2. Results and Discussion

2.1. Trichoderma Harzianum Strain T22 and Protein Hydrolysate Compatibility

No significant differences were noted in the number of Trichoderma colony forming units (CFU) when cultured in the presence and absence of the PH biostimulant in the in vitro experiments (data not shown). The CFU of Trichoderma in soil samples collected from the rhizosphere of wall rocket at the end of the experiment demonstrated a significantly greater abundance in the treatments where the beneficial microbe was applied to the plants in comparison to those of the untreated control and the protein hydrolysates alone (p < 0.001; Figure 1). No significant differences were noted between the control and PH, indicating the baseline concentration of indigenous Trichoderma spp. in the soil. Furthermore, the combination of the two biostimulants greatly improved the development of the Trichoderma population in the presence of PH that was greater than the application of Trichoderma alone over time, suggesting a nutritive effect of the vegetal product that sustained the fungal colonization in the root zone.

2.2. Yield and Dry Weight

As reported in Table 1, the autumn–winter crop cycle was the longest and the winter–spring the shortest; crop duration was not significantly affected by the biostimulant applications.
The marketable yield components of wall rocket leaves were only evaluated in terms of total fresh weight (Table 1). The number of leaves per rosette and the mean leaf weight were the greatest during cultivation in the winter cropping season, when compared to the autumn–winter and winter–spring seasons.
Rocket yield increased with the biostimulants, showing an average yield 18.6% greater than the untreated control, but no significant differences were recorded among the three biostimulant (PH, Trichoderma, and their combination) treatments. Similarly, an average increase of 26.4% was noted in the number of leaves per rosette with the biostimulant applications, when compared to the control. There was a greater positive effect on mean leaf weight with Trichoderma inoculation, whereas the plant dry weight was enhanced by all biostimulant treatments with the highest increase elicited by the protein hydrolysates (+34.7%).
Positive effects of protein hydrolysates applications on the fresh yield components of perennial wall rocket were similarly reported in different horticultural commodities, including Diplotaxis tenuifolia [3], as well as baby leaf lettuce and spinach [17] and Vesuvian Piennolo tomato PDO [18]. PHs biostimulants contain components of low molecular size, such as peptides and free amino acids that can be readily absorbed through the leaves and roots, thus able to regulate plant development processes, for example, by the promotion of endogenous phytohormone biosynthesis [19]. In this regard, Kulkarni et al. [20] detected a 175% increase in cytokinin content in spinach plants treated with biostimulants in comparison to the untreated control.
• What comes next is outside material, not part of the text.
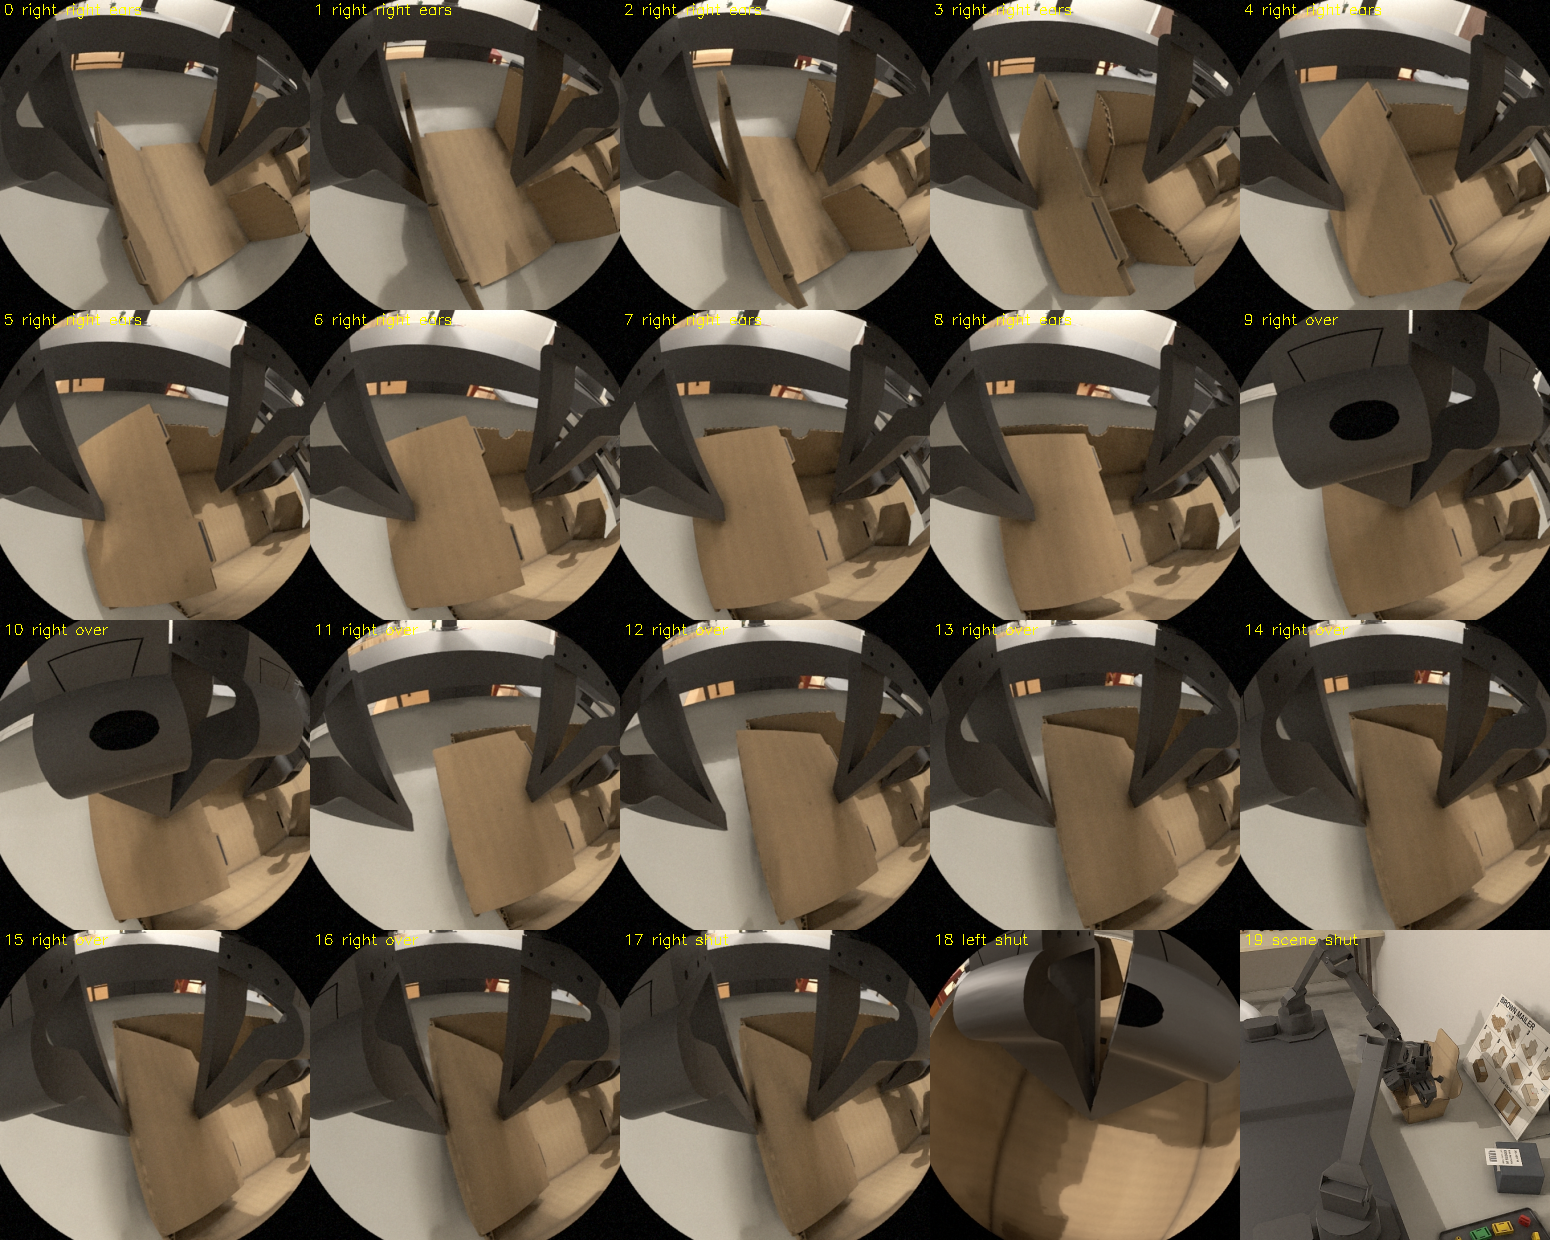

Moreover, it was observed that plant-derived PHs applied to lettuce could also stimulate the development of indigenous beneficial populations in the soil of the rhizosphere, such as N2-fixing, P-solubilizing, and indoleacetic acid-producing bacteria, thus suggesting a microorganism-mediated biostimulant action on plant growth [17]. Furthermore, among the different components present in PHs, it was demonstrated that soluble peptides and amino acids could act as signaling molecules involved in N metabolism, a process that positively affects the plant growth and thus crop productivity [21].
The applications of legume-derived PHs were shown to improve macronutrient uptake and assimilation, which subsequently modulates the root architecture and enhances the microbial-mediated soil nutrient availability [17,22]. In this respect, the amino acid tryptophan was noted as the main active physiological precursor for the synthesis of indole-3-acetic acid (IAA), which has a crucial influence on root architecture development [23,24].
The means by which numerous Trichoderma spp. establish beneficial interactions with the plant are various and diverse depending upon the species strain as well as the host plant [13,14]. For example, T. harzianum strain T-203 was found to enhance pepper leaf length and area, and the dry plant weight of cucumber [25], due to its ability to survive and develop in the rhizosphere, its capacity to inhibit pathogens, or contrast the negative effects of their phytotoxins, thus acting as a biocontrol agent [26,27]. Some Trichoderma species strains, such as T. harzianum strain T22, produce secondary metabolites that have auxin-similar activity and the release of small peptides or volatile organic compounds in the rhizosphere, which can positively influence plant root and crown development, or stimulate the defense response [28,29,30]. The positive effect observed on soybean seedling growth was a consequence of the root development and the increased bioavailability of nutrients from the soil to the roots as promoted by T. harzianum strain T-soybean [31]. It was also noted that the applications of T-soybean increased significantly the soil enzyme activity, which in its turn improved the growth and activity of soil microbes in terms of number, diversity, and biomass [32]. The biological activity of the microorganisms subsequently enhanced the soil fertility, thus contributing as a mechanism of growth promotion. Soil conditions are affected by the activity of enzymes in the soil; compounds which are produced by the microbial community also serve as a biological indicator of soil fertility [33]. For example, it was observed that cucumber growth and yield were associated with enzyme activities in the soil where they were cultivated [34]; and the growth-promoting effect on soybean could be related to 1-aminocyclopropane-1-carboxylate deaminase (ACCd) and siderophore activity with the Trichoderma treatment, as well as to the ability of the fungus to positively influence nitrogen and nutrient availability. Bio-organic fertilizer applications enriched with T. harzianum strain SQR-T037, a combination with the chemical fertilizer used at 75% of the recommended rate, resulted in tomato plant growth and yields similar to those observed with the full 100% dose of the chemical fertilizer without inoculants [35].
Other authors indicated that depending upon the plant species and genotypes, or the strain of Trichoderma applied, the effects on plant growth can be highly variable [15]. Notably, Ousley et al. [36] showed that lettuce growth parameters were significantly ameliorated when inoculated with six strains of Trichoderma, whereas Baker [37] outlined a restricted increase in crop performance of radish and pea with the same strains.
In a previous investigation conducted in the field, it was noted that cotton productivity was increased up to 300% upon the application of Trichoderma hamatum or Trichoderma koningii [38]. Similarly, in tomato the increased plant growth and productivity could be associated to the improved root growth, in response to harzianolide, an auxin-like phytohormone, which is secreted by T. harzianum [39]. This effect on tomato was observed in plants with an increase in total root length and tips by 1.5- to 2.6-fold, thus enabling the developing roots to extend in a greater area/volume of soil to improve the uptake of bioavailable nutrients.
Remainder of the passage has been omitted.